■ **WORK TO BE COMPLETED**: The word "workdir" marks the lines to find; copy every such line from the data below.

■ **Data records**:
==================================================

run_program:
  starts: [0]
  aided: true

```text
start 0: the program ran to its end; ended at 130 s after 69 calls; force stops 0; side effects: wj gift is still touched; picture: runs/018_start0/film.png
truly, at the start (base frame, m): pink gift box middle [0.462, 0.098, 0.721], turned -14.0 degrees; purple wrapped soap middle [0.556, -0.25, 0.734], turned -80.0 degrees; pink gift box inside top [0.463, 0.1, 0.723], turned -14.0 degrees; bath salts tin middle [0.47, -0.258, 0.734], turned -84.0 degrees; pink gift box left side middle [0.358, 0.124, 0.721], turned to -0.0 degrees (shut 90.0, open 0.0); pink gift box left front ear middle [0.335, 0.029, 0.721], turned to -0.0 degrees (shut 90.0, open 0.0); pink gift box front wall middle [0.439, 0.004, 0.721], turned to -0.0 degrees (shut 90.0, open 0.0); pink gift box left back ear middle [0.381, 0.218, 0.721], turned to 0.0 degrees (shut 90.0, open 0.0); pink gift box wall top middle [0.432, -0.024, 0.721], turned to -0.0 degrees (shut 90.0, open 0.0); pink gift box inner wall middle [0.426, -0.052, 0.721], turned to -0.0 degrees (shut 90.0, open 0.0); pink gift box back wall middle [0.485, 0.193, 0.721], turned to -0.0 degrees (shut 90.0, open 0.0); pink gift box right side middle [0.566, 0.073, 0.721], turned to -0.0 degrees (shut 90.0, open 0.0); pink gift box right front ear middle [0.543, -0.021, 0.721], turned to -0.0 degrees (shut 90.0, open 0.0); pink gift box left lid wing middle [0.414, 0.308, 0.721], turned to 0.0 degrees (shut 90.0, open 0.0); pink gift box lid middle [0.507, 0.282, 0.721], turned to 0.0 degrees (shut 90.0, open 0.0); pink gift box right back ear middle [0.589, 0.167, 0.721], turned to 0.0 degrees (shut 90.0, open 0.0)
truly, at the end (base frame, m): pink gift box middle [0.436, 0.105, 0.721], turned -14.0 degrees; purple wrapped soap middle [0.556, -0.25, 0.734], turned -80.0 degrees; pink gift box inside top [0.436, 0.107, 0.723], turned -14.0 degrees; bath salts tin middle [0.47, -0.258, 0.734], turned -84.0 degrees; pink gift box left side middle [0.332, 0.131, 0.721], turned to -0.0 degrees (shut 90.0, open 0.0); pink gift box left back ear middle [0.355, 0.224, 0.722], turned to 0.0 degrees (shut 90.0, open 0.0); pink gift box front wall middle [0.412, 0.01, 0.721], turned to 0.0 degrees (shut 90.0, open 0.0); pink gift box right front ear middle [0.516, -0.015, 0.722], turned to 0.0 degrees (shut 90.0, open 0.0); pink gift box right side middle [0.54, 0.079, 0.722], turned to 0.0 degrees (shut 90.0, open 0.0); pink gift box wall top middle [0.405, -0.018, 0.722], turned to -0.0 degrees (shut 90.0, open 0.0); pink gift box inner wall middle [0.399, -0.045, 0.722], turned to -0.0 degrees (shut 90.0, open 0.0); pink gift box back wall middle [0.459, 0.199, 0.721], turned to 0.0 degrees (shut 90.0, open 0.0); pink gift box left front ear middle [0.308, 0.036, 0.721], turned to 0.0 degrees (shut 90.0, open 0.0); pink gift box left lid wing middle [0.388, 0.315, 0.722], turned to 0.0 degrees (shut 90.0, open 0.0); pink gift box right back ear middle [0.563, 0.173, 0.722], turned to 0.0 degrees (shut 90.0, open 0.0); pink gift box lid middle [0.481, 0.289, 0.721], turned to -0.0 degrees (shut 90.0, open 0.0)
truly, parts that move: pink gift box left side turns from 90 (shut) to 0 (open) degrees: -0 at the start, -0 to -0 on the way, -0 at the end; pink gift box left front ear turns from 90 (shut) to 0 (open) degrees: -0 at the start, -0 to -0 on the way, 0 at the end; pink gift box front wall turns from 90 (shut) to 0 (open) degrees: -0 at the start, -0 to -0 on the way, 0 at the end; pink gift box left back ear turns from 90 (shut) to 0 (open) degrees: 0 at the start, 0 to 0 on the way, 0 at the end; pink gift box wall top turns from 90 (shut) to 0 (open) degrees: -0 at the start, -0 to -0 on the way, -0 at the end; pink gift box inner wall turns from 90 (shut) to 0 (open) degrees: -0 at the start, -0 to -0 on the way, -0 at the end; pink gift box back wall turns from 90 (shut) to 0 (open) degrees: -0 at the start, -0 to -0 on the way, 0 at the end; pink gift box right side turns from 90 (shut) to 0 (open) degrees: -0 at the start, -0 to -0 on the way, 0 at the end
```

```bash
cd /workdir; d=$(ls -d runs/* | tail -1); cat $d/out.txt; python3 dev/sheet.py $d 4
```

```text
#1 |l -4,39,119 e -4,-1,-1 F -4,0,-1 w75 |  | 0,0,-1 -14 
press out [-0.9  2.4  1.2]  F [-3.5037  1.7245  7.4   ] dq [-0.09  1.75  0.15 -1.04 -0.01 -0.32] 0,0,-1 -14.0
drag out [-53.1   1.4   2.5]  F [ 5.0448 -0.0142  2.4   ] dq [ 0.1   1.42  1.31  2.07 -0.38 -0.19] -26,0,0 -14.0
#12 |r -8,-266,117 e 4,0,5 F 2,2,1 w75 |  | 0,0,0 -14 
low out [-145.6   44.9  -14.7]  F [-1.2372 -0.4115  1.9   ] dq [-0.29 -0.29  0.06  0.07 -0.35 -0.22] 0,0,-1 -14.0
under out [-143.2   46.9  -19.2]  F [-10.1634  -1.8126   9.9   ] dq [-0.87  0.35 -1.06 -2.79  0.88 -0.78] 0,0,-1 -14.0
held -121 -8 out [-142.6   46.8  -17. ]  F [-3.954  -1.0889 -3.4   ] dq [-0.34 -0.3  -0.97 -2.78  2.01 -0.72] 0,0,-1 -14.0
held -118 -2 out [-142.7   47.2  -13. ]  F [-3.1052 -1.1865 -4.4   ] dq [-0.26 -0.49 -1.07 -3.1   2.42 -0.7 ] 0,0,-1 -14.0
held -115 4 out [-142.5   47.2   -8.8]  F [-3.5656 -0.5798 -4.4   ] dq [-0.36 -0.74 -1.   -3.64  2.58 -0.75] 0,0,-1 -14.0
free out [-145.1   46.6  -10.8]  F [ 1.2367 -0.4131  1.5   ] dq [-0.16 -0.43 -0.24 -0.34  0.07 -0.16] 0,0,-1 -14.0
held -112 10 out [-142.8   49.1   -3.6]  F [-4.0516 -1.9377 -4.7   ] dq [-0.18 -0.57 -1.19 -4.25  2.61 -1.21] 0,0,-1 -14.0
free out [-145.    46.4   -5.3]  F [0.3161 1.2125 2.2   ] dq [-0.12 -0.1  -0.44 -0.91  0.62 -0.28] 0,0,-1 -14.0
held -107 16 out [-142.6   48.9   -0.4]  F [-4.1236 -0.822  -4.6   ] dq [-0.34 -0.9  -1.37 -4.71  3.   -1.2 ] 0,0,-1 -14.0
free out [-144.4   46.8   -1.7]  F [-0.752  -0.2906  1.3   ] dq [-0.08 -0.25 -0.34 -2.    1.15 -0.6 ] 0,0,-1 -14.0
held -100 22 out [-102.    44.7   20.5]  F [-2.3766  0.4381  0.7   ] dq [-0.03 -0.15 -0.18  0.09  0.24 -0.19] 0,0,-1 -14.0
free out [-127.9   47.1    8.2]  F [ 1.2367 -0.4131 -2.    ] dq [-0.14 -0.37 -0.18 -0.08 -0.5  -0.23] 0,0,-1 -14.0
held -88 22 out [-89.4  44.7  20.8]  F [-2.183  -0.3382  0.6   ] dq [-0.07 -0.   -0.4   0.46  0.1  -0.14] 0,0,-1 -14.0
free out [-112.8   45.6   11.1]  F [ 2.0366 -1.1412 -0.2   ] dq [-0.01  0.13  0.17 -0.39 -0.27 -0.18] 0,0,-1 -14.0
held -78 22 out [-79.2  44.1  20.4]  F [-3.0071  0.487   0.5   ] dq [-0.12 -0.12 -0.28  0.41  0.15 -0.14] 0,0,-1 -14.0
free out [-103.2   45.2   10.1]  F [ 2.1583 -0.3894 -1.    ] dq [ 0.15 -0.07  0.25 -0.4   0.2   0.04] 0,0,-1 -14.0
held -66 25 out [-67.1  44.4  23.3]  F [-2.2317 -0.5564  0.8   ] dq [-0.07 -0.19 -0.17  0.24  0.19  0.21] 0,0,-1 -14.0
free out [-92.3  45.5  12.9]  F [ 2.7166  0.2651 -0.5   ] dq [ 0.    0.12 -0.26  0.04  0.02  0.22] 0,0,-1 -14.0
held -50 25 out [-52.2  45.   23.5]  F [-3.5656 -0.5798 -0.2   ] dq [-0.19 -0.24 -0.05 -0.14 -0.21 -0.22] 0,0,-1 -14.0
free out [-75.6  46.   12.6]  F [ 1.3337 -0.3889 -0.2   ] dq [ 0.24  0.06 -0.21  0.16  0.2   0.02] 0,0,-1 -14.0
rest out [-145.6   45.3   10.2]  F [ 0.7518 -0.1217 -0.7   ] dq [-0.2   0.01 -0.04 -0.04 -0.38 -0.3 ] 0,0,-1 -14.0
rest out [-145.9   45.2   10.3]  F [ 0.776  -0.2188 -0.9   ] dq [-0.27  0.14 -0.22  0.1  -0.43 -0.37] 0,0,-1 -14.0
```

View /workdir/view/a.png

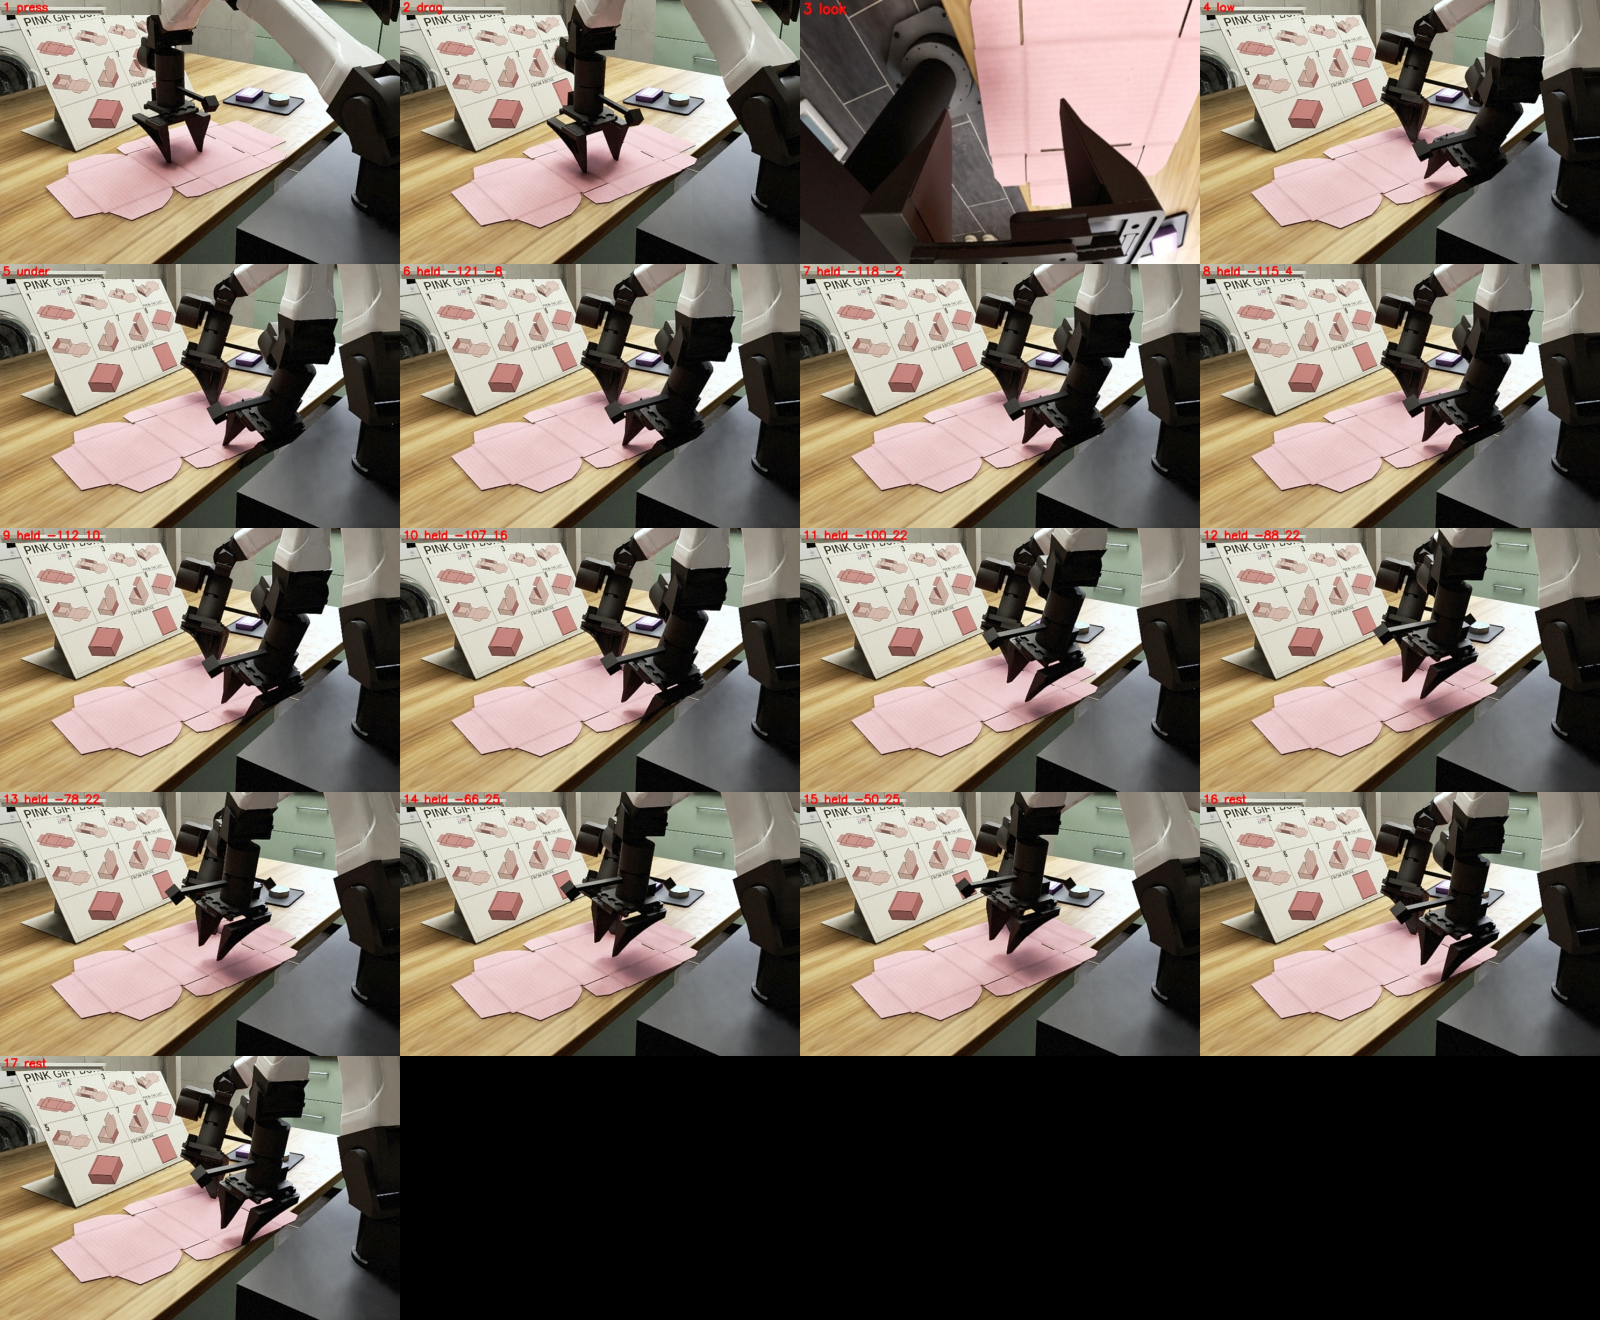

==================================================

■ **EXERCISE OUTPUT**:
cd /workdir; d=$(ls -d runs/* | tail -1); cat $d/out.txt; python3 dev/sheet.py $d 4
View /workdir/view/a.png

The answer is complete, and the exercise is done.